Поначалу ему не очень везло. Время шло к поздней ночи. Кажется, что многие женщины страстно желали принять семя первенцев, поэтому большинство уже нашли себе пару. Саровича подводил недостаток уверенности. Единственное, в чем он был уверен — это в своём мастерстве при обращении со снайперской винтовкой. Его уже направили на специальную подготовку. Он уже почти потерял надежду встретить кого-нибудь, когда из в дверь пьяной походкой ввалилась худая девушка и пролила на его чистую форму свой напиток.

Он побледнел и быстро оттолкнул её. Но раньше, чем он смог скрыть свой гнев, яркие карие глаза невыразительной девушки прокричали чтобы он замолчал, сел и взял себя в руки. Сарович до сих пор не мог понять почему он подчинился. Возможно начальная подготовка научила его рефлекторно выполнять приказы.

Несколькими мгновениями позже она вернулась от бара и поставила перед ним два стакана с выпивкой. Не ожидая приглашения, она села на стул, стоявший рядом с его стулом и начала задавать вопросы о нём. Сарович не мог вспомнить даже малейшего отрывка разговора, он лишь снова и снова думал, что её духи хорошо пахнут. Ещё до того, как он что-либо понял, они оказались в её маленькой грязной комнатке, разворошили кровать так, как будто у них были считанные секунды.

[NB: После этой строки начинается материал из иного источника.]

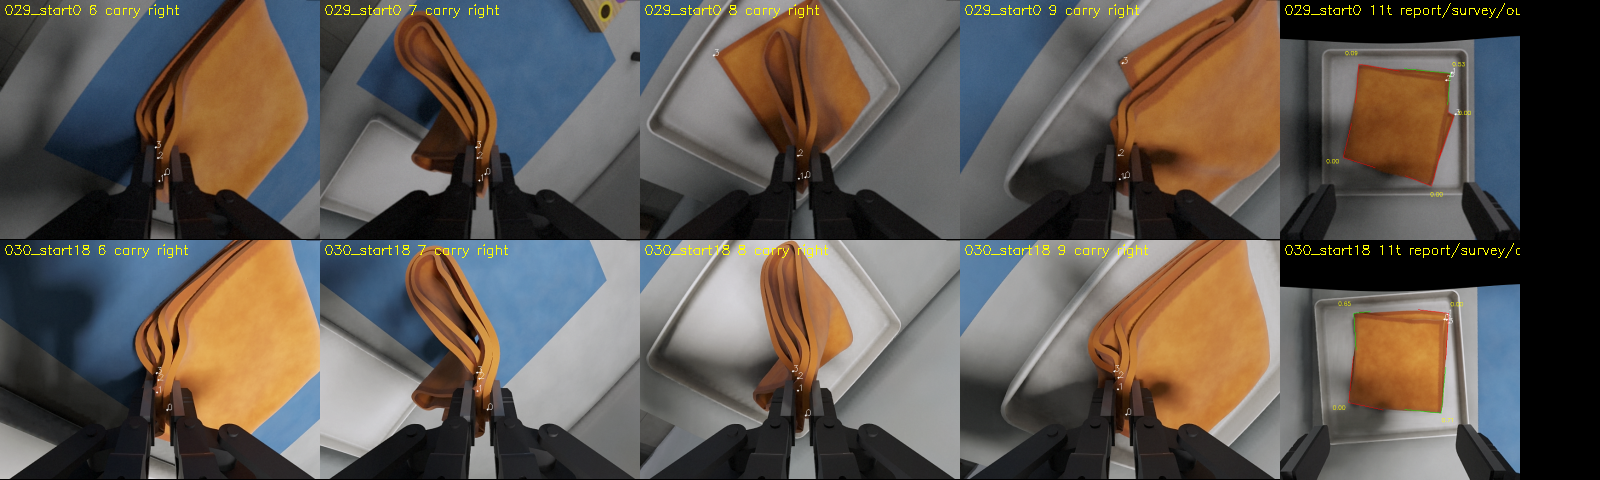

Проснувшись утром, Сарович был удивлен окружающей обстановкой. Потом он увидел её. Она стояла над голубым пламенем и готовила завтрак. Он улыбнулся ей, но она не улыбнулась в ответ.

Шалкова, холодная, бесшумная и смертоносная. Она никогда не промахивается.

Он щёлкнул затвором, загоняя в ствол следующий патрон.

Он никак не мог понять, почему она там отвратительно обошлась с ним. После тога, как он встал с постели она накинулась на него с яростной критикой о его талантах любовника. Её насмешки были жестоки, а её смех причинял еще больше страданий. Завтрак она приготовила только себе. Он мог купить себе завтрак или уйти голодным. Ей было всё равно. Она шла за ним от самой двери, его форма была испачкана и помята, её насмешки преследовали его на всём пути по заваленным мусором улочкам.

Он гадал, родит ли она ему сына? Дочь? Кого угодно? Он задавал себе этот вопрос много раз, но, наверное, это не имело значения. Он этого никогда не узнает наверняка. Она подарила ему одну прекрасную и ужасную ночь. Её прикосновение пугало его. Её слова были холодны и жестоки, как пули, выпущенные, чтоба нанести максимальный ущерб. Поэтому он назвал винтовку её именем.

Он прильнул глазом к прицелу и настроил резкость, чтобы чётко видеть свою цель. Расстояние — около шестисот метров, незначительный ветер.